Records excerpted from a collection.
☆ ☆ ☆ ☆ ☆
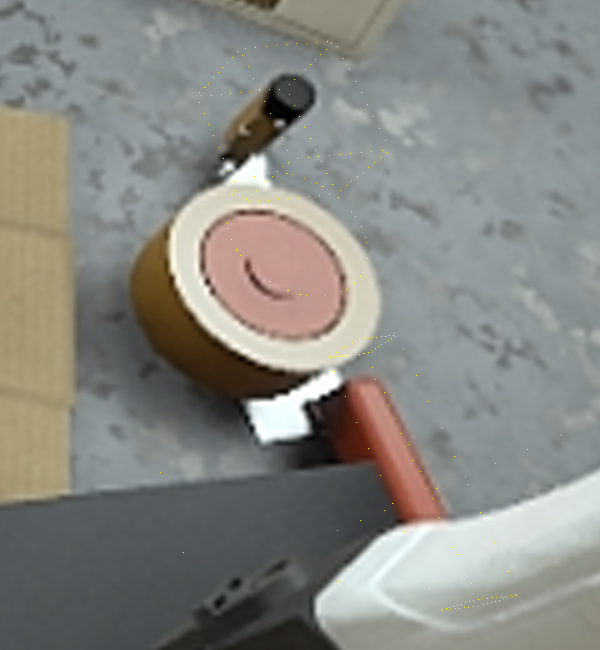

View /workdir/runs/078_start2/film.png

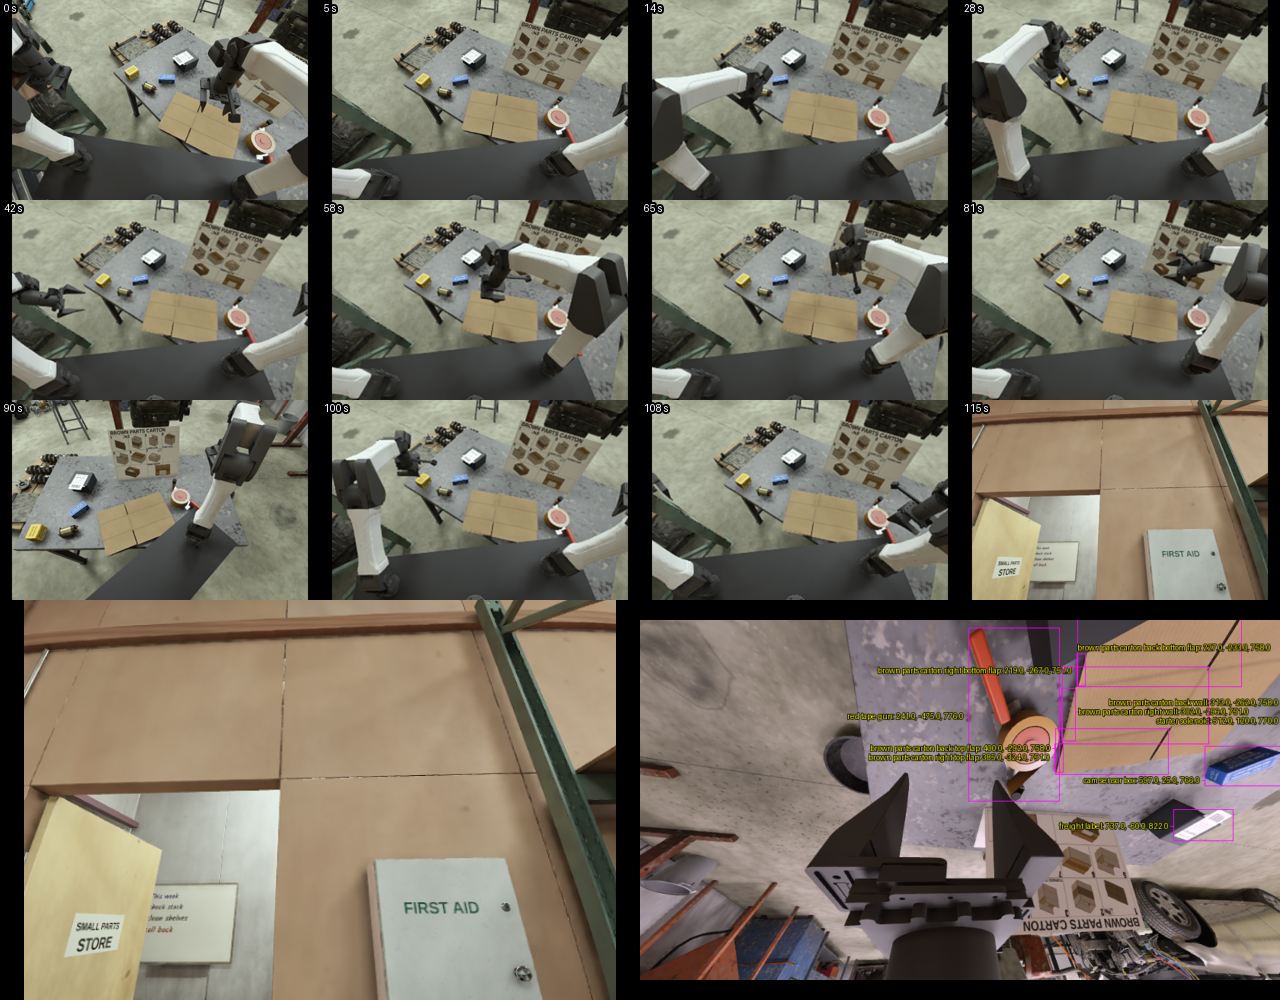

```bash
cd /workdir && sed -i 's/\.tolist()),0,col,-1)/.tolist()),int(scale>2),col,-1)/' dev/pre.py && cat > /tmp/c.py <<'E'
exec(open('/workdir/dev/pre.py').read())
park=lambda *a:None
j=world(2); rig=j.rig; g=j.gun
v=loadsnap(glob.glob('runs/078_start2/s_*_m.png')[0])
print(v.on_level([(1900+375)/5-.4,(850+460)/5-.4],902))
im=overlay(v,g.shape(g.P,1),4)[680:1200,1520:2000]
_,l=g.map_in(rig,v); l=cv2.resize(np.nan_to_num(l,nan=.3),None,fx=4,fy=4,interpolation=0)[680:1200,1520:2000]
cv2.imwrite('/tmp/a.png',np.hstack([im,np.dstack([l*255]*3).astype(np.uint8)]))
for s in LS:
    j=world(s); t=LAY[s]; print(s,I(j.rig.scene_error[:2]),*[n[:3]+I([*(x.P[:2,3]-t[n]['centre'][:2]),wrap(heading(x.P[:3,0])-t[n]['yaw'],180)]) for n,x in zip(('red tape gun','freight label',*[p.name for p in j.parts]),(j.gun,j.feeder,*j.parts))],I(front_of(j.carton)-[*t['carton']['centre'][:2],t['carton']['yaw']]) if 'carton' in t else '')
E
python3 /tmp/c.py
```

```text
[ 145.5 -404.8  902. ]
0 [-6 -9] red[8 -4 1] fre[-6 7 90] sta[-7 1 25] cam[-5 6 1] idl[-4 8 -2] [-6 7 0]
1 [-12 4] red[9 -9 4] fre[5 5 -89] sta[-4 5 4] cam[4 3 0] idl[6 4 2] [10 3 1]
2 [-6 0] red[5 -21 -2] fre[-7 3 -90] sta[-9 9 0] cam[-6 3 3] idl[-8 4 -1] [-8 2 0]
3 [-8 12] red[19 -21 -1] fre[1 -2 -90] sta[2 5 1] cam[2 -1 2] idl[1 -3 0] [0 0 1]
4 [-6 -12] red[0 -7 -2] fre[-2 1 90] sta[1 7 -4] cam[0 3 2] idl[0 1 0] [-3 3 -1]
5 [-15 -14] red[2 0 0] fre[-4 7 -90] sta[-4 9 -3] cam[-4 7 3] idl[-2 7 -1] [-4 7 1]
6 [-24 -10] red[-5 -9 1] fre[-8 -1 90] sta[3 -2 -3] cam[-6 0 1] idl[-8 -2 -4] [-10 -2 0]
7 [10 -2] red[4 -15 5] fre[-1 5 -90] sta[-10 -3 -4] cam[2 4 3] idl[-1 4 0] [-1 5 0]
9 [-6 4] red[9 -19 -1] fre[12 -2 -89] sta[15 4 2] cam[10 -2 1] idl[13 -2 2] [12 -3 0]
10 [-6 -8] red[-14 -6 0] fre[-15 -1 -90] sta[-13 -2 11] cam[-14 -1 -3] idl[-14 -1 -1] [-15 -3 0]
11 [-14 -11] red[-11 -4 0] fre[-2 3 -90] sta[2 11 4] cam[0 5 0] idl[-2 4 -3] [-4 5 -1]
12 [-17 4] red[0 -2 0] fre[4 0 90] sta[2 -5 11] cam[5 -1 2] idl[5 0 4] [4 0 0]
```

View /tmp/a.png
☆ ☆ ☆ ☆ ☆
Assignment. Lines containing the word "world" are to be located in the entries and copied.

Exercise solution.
j=world(2); rig=j.rig; g=j.gun
    j=world(s); t=LAY[s]; print(s,I(j.rig.scene_error[:2]),*[n[:3]+I([*(x.P[:2,3]-t[n]['centre'][:2]),wrap(heading(x.P[:3,0])-t[n]['yaw'],180)]) for n,x in zip(('red tape gun','freight label',*[p.name for p in j.parts]),(j.gun,j.feeder,*j.parts))],I(front_of(j.carton)-[*t['carton']['centre'][:2],t['carton']['yaw']]) if 'carton' in t else '')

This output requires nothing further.